What Is Rule 144?
Rule 144 is a regulation enforced by the U.S. Securities and Exchange Commission (SEC) that sets the conditions under which restricted, unregistered, and control securities can be sold or resold. Rule 144 provides an exemption from registration requirements to sell the securities through public markets if a number of specific conditions are met. The regulation applies to all types of sellers, in addition to issuers of securities, underwriters, and dealers.
- Rule 144 is a set of SEC guidelines outlining the sale of restricted or unregistered securities.
- Rule 144 also regulates transactions in securities held by controlling or majority shareholders
- In order to be freely transacted, Rule 144 mandates that five conditions must be satisfied, including a minimum holding period, quantity restrictions, and disclosure of the transaction.
Understanding Rule 144
Rule 144 regulates transactions dealing with restricted, unregistered, and control securities. These type of securities are typically acquired over-the-counter (OTC), through private sales, or constitute a controlling stake in an issuing company. Investors may acquire restricted securities through private placements or other stock benefit plans offered to a company’s employees. The SEC prohibits the resale of restricted, unregistered and control securities, unless they are registered with the SEC prior to their sale, or they are exempt from the registration requirements when five specific conditions are met.
Five Conditions for Resale of Rule 144 Securities
Five conditions must be met for restricted, unregistered and control securities to be sold or resold.
- First, the prescribed holding period must be met.

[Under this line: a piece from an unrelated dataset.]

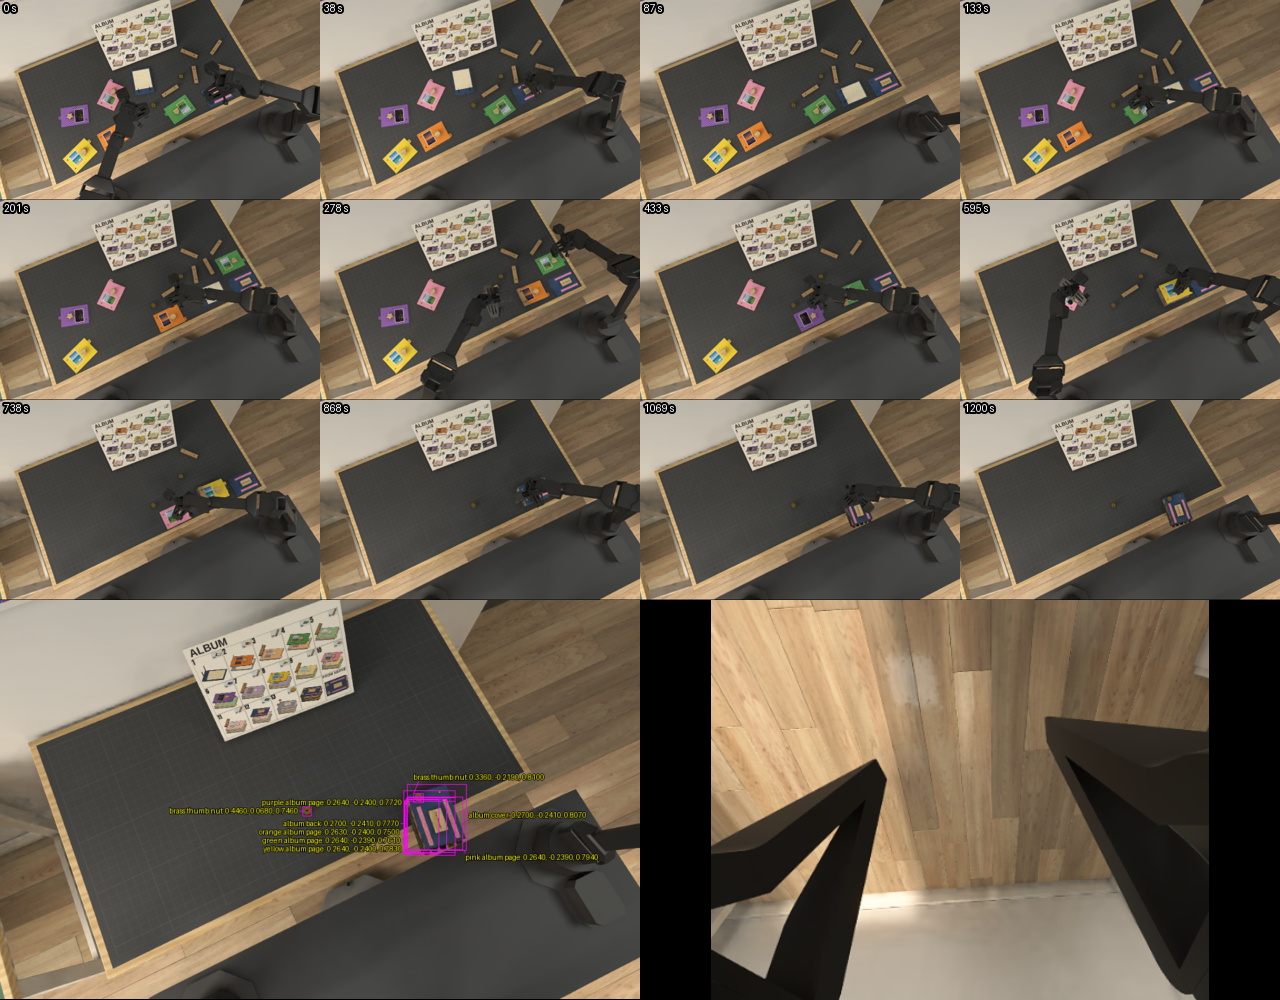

For a public company, the holding period is six months, and it begins from the date a holder purchased and fully paid for securities. For a company that does not have to make filings with the SEC, the holding period is one year. The holding period requirements apply primarily to restricted securities, while resale of control securities is subject to the other requirements under Rule 144.
- Second, there must be adequate current public information available to investors about a company, including historical financial statements, information about officers and directors, and a business description.
- Third, if a selling party is an affiliate of a company, he cannot resell more than 1% of the total outstanding shares during any three-month period. If a company’s stock is listed on a stock exchange, only the greater of 1% of total outstanding shares, or the average of the previous four-week trading volume can be sold. For over-the-counter stocks, only the 1% rule applies.
- Fourth, all of the normal trading conditions that apply to any trade must be met. In particular, brokers cannot solicit buy orders, and they are not allowed to receive commissions in excess of their normal rates.
- Finally, the SEC requires an affiliated seller to file a proposed sale notice, if the sale value exceeds $50,000 during any three-month period, or if there are more than 5,000 shares proposed for sale.
If the seller is not associated with the company that issued the shares and has owned the securities for more than one year, the seller does not have to meet any of the five conditions and can sell the securities without restrictions. Also, non-affiliated parties may sell their securities, if they held them for less than a year, but greater than six months, provided the current public information requirement is met.